Yesterday, the Twitter user @TomLarkinSky tweeted:

Metaphor alert: there’s currently no power in the room at No 10 where the PM is going to make her speech. Might delay things a bit.

Is this a metaphor? If not, which trope is being used? Pun/Paronomasia?

1 Answer 1


It's a pun that slyly points us to a metaphorical interpretation.

The pun lies in the two senses of the word power: electrical current and political clout. The metaphor consists of the insistence on electrical power being interpreted as a symbol of the political power. There is a literal component and there is a figurative component; the former is unarguable fact, the latter is a figurative interpretation.

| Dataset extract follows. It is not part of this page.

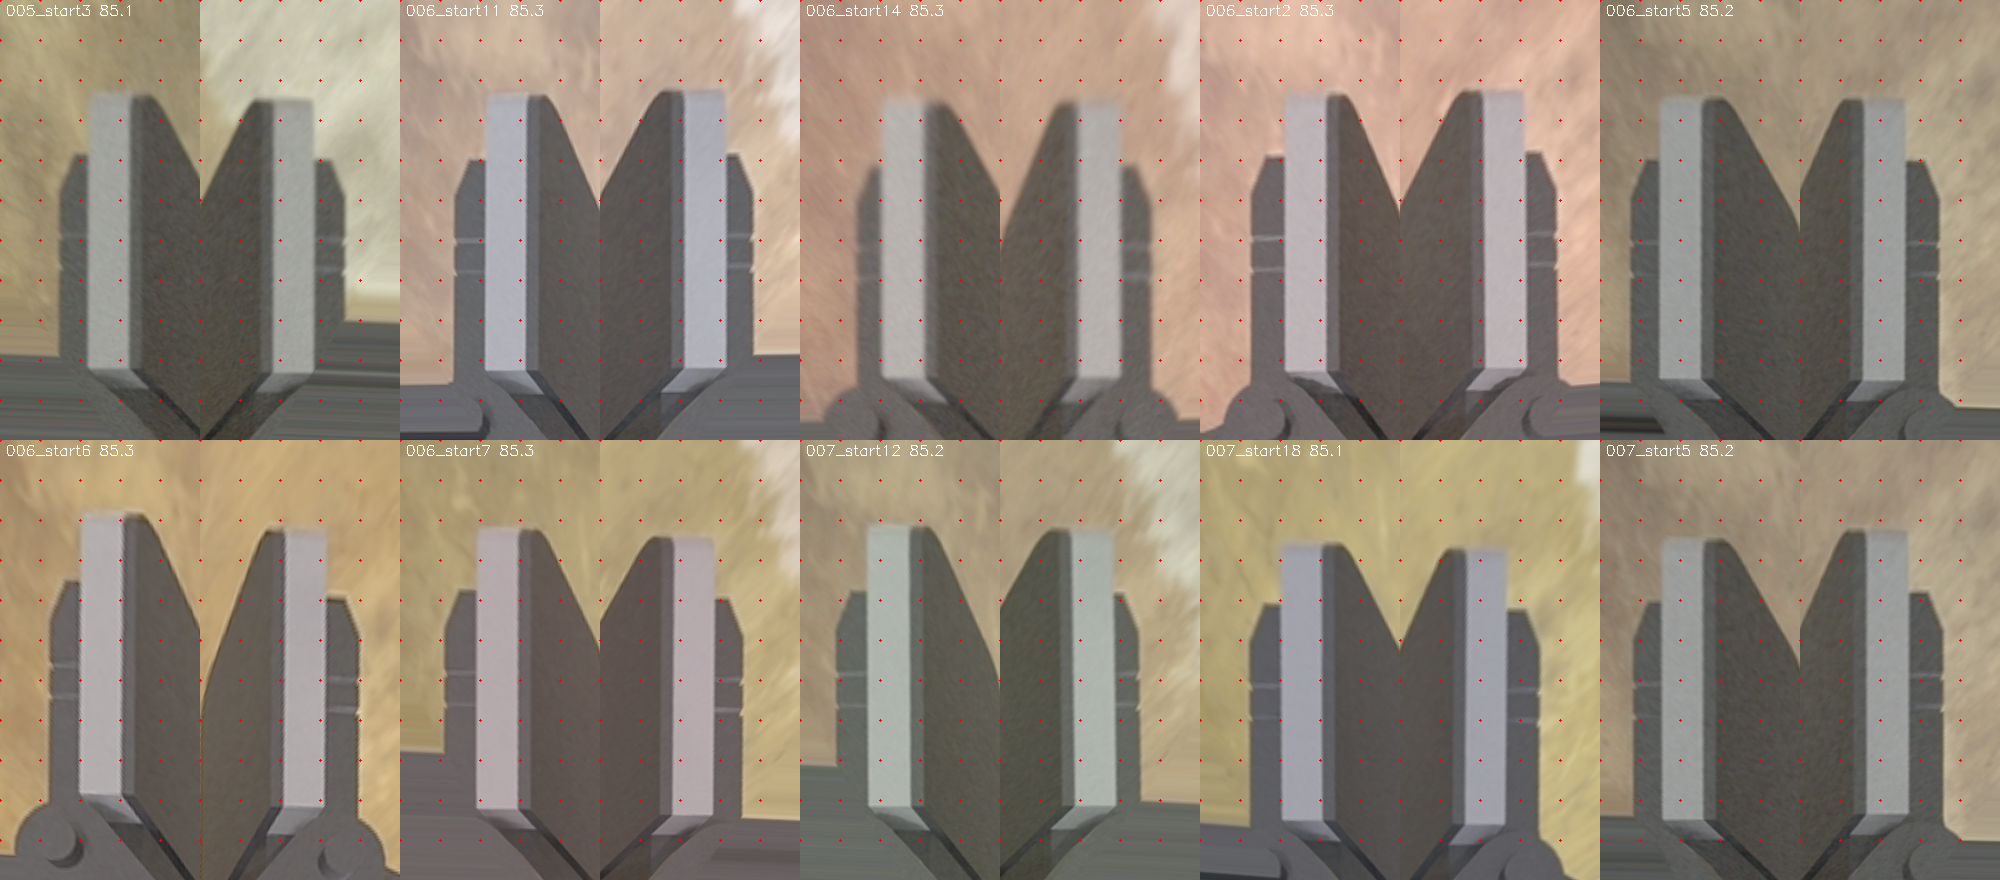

Taken together, the association is drawn to get a laugh. The "Metaphor alert" is used to force the association, because the author wants people to see the humor in it. Those who support the PM will probably not find it humorous, but her opponents will. That's politics.

Let's take a simpler example of metaphorical usage: say the Queen were to die and the PM were to say "A great light has gone out." That would be a pure metaphor, with no pun intended or expressed (and none intended here).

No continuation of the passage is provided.